Creating the Final QueryEngine
Once you’ve decided on a few approaches across the steps outlined above, you will need to create logic to instantiate your QueryEngine based on an input configuration. You can find an example function here.
Evaluation metrics and techniques
Once we have a QueryEngine object, we have a simple way of passing queries and obtaining answers and associated context from the RAG pipeline. We can then go on to implement the QueryEngine object as part of a backend service such as FastAPI along with a simple front-end, which would allow us to experiment with this object in different ways (i.e., conversation vs. batch).
When chatting with the RAG pipeline, three pieces of information can be used to evaluate the response: the query, the retrieved context, and of course, the response. We can use these three fields to calculate evaluation metrics and help us compare responses more quantitatively. RAGAS is a framework which provides some out-of-the-box, heuristic metrics that can be computed given this triple, namely answer faithfulness, answer relevancy, and context relevancy. We compute these on the fly with each chat interaction and display them for the user.

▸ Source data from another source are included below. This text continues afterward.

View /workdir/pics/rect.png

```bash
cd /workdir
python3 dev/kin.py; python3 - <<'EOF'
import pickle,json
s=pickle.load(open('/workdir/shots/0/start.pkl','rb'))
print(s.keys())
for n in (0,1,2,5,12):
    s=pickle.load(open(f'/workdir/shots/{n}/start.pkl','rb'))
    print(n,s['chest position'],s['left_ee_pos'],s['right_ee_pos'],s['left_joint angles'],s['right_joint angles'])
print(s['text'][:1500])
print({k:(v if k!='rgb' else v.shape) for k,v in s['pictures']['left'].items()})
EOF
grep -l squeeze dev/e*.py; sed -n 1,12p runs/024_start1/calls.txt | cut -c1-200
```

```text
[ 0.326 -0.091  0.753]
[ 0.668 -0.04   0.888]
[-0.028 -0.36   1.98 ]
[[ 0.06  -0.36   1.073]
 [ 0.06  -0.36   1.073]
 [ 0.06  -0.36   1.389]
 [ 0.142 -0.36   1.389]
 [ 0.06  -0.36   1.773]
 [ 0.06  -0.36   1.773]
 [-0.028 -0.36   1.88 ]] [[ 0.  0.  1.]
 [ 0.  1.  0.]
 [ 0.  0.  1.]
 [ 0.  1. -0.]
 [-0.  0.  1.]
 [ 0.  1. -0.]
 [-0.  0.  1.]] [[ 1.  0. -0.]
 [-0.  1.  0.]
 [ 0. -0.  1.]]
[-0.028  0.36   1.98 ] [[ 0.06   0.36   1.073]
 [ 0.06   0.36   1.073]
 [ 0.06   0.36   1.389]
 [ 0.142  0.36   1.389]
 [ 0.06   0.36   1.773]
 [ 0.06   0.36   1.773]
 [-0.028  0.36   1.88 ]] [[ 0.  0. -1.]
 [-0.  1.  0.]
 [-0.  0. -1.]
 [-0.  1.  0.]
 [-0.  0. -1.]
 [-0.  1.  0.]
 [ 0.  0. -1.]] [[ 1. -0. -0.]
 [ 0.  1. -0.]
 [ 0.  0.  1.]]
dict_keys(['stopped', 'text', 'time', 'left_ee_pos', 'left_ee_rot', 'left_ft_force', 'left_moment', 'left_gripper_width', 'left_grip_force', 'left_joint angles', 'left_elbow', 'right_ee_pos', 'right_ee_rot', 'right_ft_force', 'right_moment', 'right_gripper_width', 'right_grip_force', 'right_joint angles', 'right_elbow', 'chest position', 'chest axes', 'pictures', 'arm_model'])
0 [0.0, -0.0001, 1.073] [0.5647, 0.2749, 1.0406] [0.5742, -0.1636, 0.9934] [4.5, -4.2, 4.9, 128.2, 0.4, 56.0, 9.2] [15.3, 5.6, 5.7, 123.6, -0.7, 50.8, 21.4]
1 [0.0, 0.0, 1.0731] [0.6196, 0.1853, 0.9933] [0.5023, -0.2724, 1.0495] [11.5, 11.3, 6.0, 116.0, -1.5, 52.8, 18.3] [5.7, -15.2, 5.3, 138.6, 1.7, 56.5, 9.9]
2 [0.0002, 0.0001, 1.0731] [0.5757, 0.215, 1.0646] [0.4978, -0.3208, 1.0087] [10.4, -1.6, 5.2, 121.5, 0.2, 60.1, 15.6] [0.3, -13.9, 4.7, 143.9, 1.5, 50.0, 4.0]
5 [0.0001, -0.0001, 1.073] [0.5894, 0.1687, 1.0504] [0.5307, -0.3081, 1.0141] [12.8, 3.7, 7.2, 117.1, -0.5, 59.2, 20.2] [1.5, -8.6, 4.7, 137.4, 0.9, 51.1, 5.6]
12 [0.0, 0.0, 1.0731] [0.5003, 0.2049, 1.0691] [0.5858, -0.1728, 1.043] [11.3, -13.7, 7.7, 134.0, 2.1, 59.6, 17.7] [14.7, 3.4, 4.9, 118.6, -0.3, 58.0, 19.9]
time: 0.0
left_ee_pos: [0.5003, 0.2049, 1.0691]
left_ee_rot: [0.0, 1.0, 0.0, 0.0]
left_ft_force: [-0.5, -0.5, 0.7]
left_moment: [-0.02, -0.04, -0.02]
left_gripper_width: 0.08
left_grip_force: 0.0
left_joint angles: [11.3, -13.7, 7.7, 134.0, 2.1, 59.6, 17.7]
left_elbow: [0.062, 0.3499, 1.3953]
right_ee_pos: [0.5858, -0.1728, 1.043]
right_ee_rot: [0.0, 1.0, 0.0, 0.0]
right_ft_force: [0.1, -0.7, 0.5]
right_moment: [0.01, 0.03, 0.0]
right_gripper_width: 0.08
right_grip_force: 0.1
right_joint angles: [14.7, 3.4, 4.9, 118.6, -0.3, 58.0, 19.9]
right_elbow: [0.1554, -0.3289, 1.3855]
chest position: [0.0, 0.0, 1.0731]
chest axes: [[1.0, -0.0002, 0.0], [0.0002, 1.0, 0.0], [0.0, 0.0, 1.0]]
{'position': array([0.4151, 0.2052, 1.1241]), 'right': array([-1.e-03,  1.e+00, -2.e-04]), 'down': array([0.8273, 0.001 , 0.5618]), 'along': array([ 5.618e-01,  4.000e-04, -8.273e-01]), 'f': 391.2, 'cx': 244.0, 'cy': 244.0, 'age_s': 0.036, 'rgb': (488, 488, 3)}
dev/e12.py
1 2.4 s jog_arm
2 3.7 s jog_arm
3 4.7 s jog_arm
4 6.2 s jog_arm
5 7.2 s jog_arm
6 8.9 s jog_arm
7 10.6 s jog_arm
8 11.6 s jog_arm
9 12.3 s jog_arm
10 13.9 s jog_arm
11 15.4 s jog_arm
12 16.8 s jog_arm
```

Ideally, in parallel, we would attempt to obtain ground-truth answers as well through expert annotation. With ground truth, we can tell a lot more about how the RAG pipeline is performing. We can calculate LLM-graded accuracy, where we ask an LLM about whether the answer is consistent with the ground truth or calculate a variety of other metrics from RAGAS such as context precision and recall. Below is a summary of the metrics we can calculate as part of our evaluation:
Deployment
The FastAPI backend will implement two routes: /query_rag and /eval_batch. query_rag/ is used for one-shot chats with the query-engine with the option to perform evaluation on the answer on the fly. /eval_batch allows users to choose an eval_set from a Cloud Storage bucket and run batch evaluation on the dataset using the given query engine parameters.
Streamlit’s Chat elements make it very easy to spin up a UI, allowing us to interact with the QueryEngine object via a FastAPI backend, along with setting sliders and input forms to match the configurations we set forth earlier.
Click here for the full code repo.
Conclusion
In summary, building an advanced RAG application on GCP utilizing modular tools such as LlamaIndex, RAGAS, FastAPI and streamlit allow you maximum flexibility as you explore different techniques and tweak various aspects of the RAG pipeline. With any luck, you may end up finding that magical combination of parameters, prompts, and algorithms which can comprise the “XGBoost” equivalent for your RAG problem.